There was a Bee-kinden wing, where artefacts from the city of Vesserett were on display: their graceful yet functional carving, their elegant illustrated scrolls, all the trappings of their emergent power from the days in which they had been the nascent Empire’s first challenge. There was a hall of Grasshopper-kinden art from Sa, where slave musicians would play on certain days. There was a cellar tricked out to look like a Mole Cricket-kinden dwelling from Delve. There were three halls devoted to the Commonweal, one lined with the swords and armour of two score Dragonfly nobles, all of it recovered during the war, and many displaying the damage that had done for their original owners. The Wasp-kinden strolled through these rooms and learned a little about those far-flung cultures, those disparate peoples, but most of all they learned how they were superior because these things were all the spoils of conquest. It was the same lesson as taught by the deaths of foreign combatants in the arena, but more lasting.
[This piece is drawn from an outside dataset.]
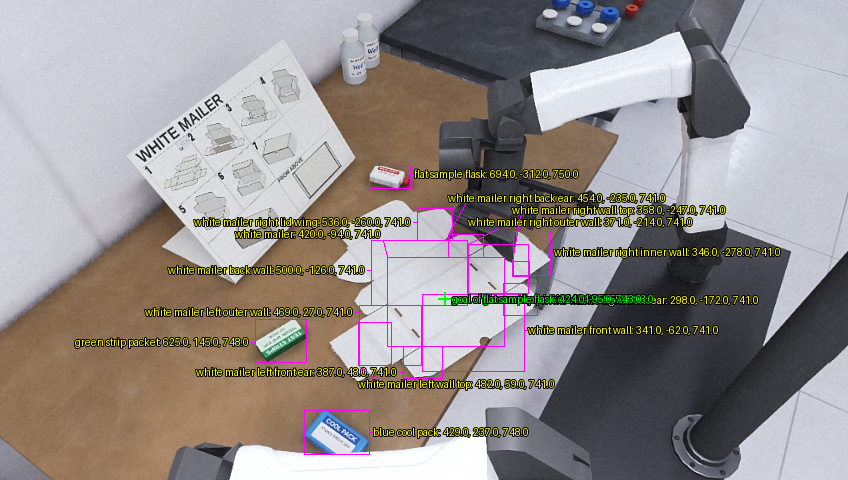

The Empress herself had made her fondness for this establishment widely known, and the Beetle-kinden Consortium family who were behind it had been richly rewarded. It was well known, indeed, that after dark, when the museum was locked up, she would use its empty halls to speak to those who had particularly attracted her notice. It was, everyone knew, a sign of great favour.

Her companion tonight was one Major Karrec, a man of good family and good standing in the Consortium. As she paced the length of the Commonweal hall, the vacant helms of fallen nobles regarding her gravely from either side, he regaled her with stories of his war exploits and his cleverness in the face of the enemy. He was a man of middle height, running slightly to fat from a life far from rigorous, but there was a spark about him, she thought. As there should be.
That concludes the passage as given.